7. Boynunda zehir taşıyordu
Napolyon'un boynuna taktığı bir kordona bağlı bir zehir şişesi taşıdığı ve yakalanması halinde bu şişeyi hemen içebileceği söylenir. Görünüşe göre, Elba'ya sürgüne gönderilmesinin ardından 1814'te zehiri içmiş, ancak o zamana kadar etkisi azalmış ve sadece onu şiddetli bir şekilde hasta etmeyi başarmıştır.
8. Onu Saint Helena'daki sürgünden kurtarmak için bir denizaltı kaçış planı yapıldı
Napolyon'un son yıllarını geçirdiği adanın havadan görünümü.
Waterloo'daki yenilgisinin ardından Napolyon, Güney Atlantik'te en yakın karadan 1.200 mil uzaklıktaki küçük bir ada olan Saint Helena'ya sürgün edildi. Böylesine izole bir hapsedilmeden kaçmanın neredeyse imkansız olduğu düşünülüyordu.
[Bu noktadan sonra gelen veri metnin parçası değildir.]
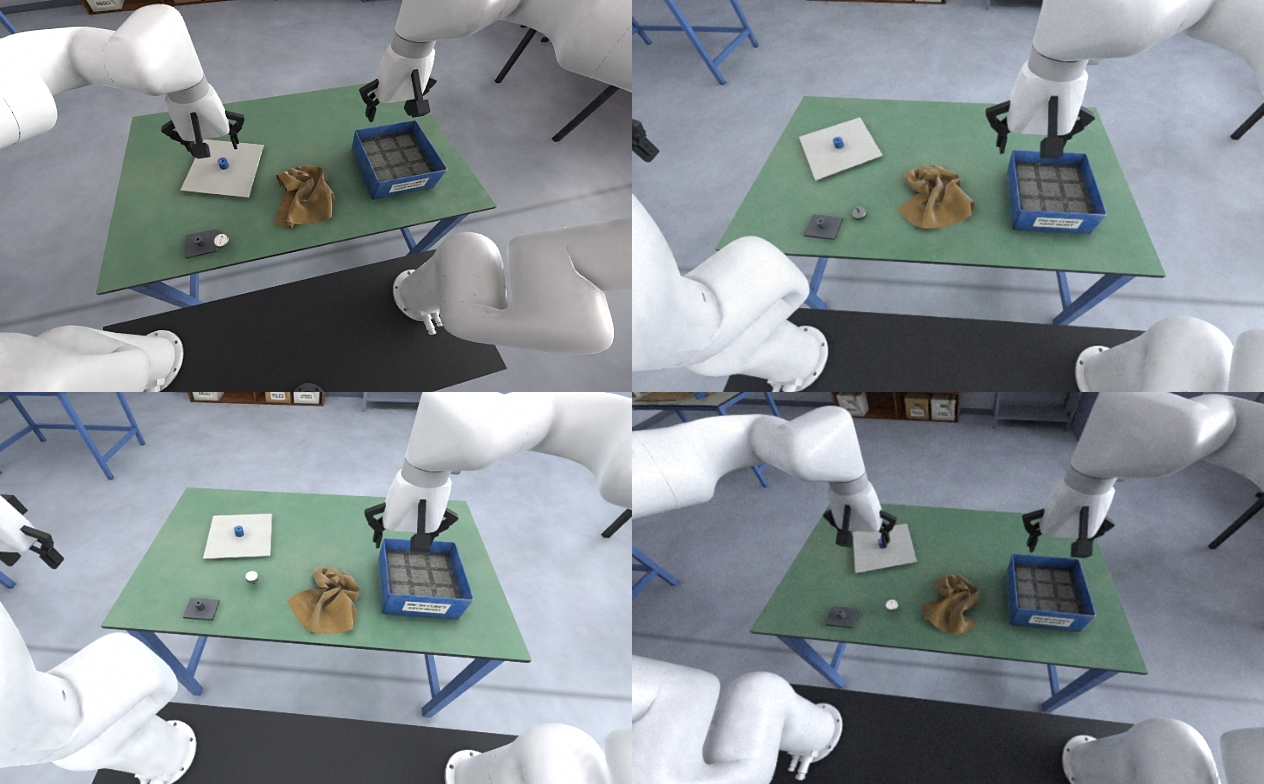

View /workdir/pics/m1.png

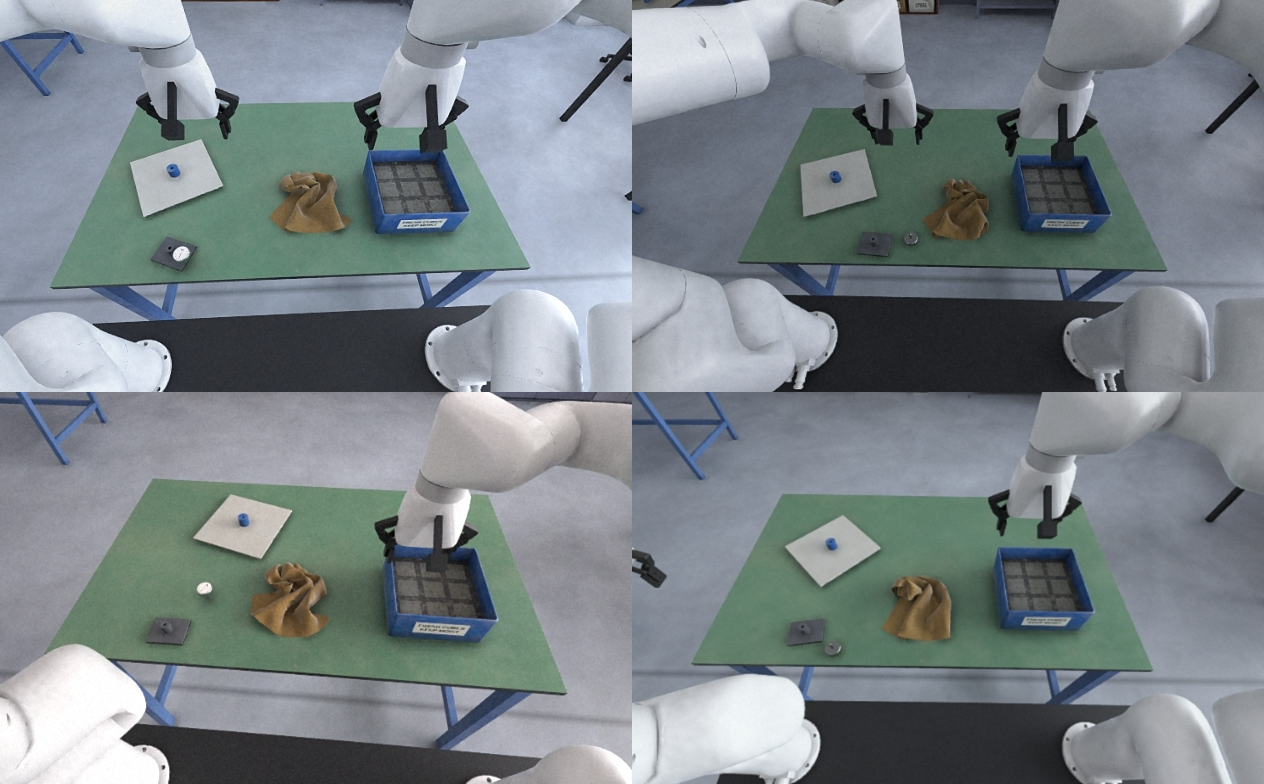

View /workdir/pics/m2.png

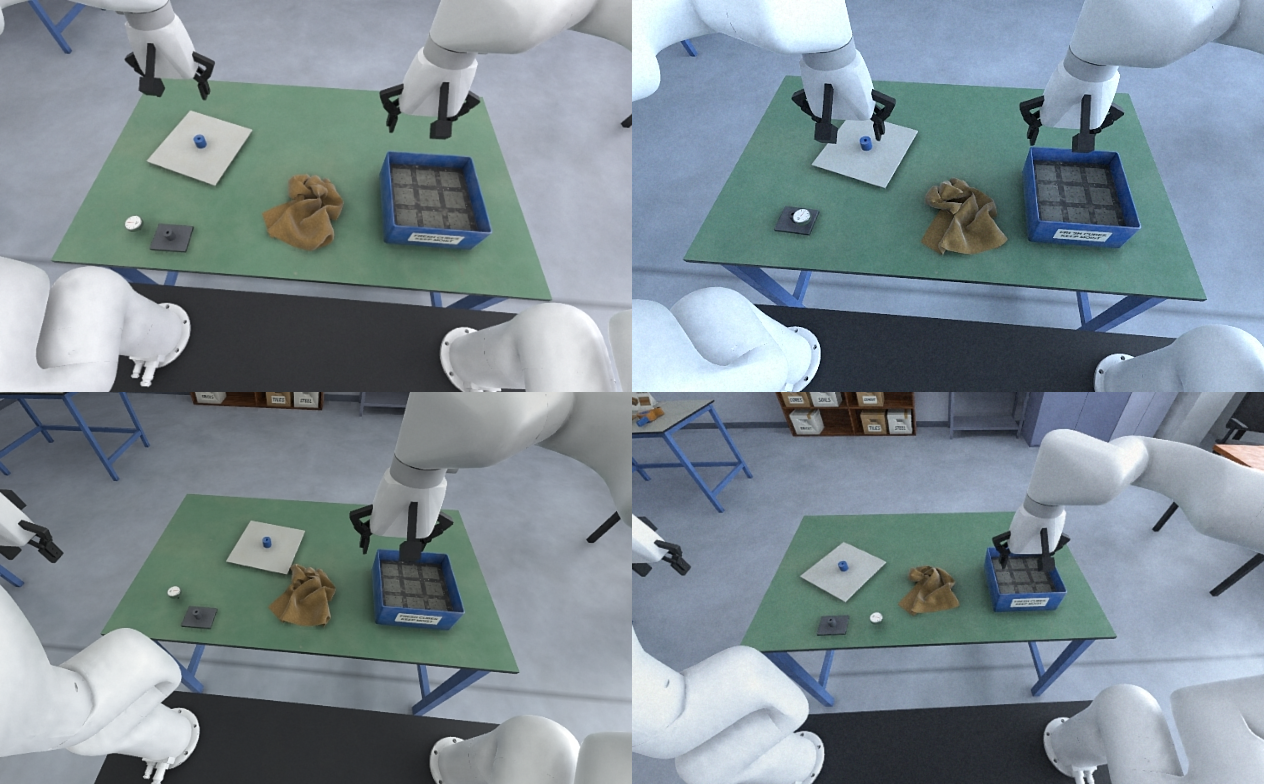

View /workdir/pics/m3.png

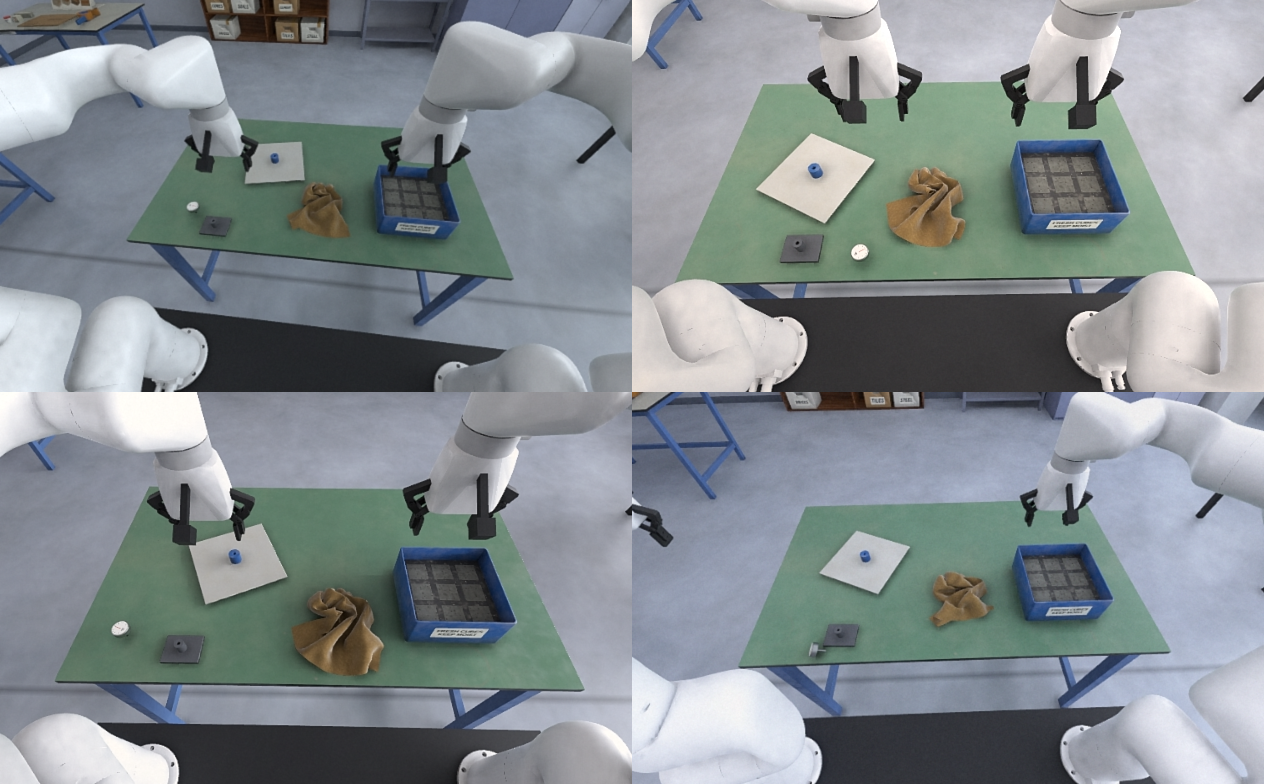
Buna rağmen, sürgündeki İmparatoru kurtarmak için, iki eski denizaltı ve mekanik bir sandalyeyi içeren cüretkar bir plan da dahil olmak üzere çok sayıda plan yapıldı.
9. O değildi o kısa
Gerçekten de kısa boylu, aşırı agresif insanları tanımlamak için kullanılan "Napolyon kompleksi" terimi, kavramsal olarak onun meşhur küçücük boyuna bağlıdır. Ancak aslında Napolyon öldüğünde Fransız birimleriyle 1,5 metre 2 santim boyundaydı - modern ölçü birimleriyle 1,5 metre 6,5 santime eşdeğerdi - ki bu da o dönemde belirgin bir şekilde ortalama bir boydu.Zaman.
10. Ölüm nedeni hala gizemini koruyor
Napolyon uzun ve tatsız bir hastalığın ardından 51 yaşında Saint Helena adasında öldü. Ancak bu hastalığın nedeni hiçbir zaman kesin olarak belirlenemedi ve ölümü komplo teorileri ve spekülasyonlarla çevrili bir konu olmaya devam ediyor. Resmi ölüm nedeni mide kanseri olarak kaydedildi, ancak bazıları işin içinde bir cinayet olduğunu iddia ediyor. Gerçekten de, aslında zehirlendiği iddialarıNormalden çok daha yüksek arsenik konsantrasyonu gösteren saç örneklerinin analizi ile desteklenmektedir. Ayrıca yatak odasının duvar kağıdında arsenik bulunduğu iddia edilmektedir.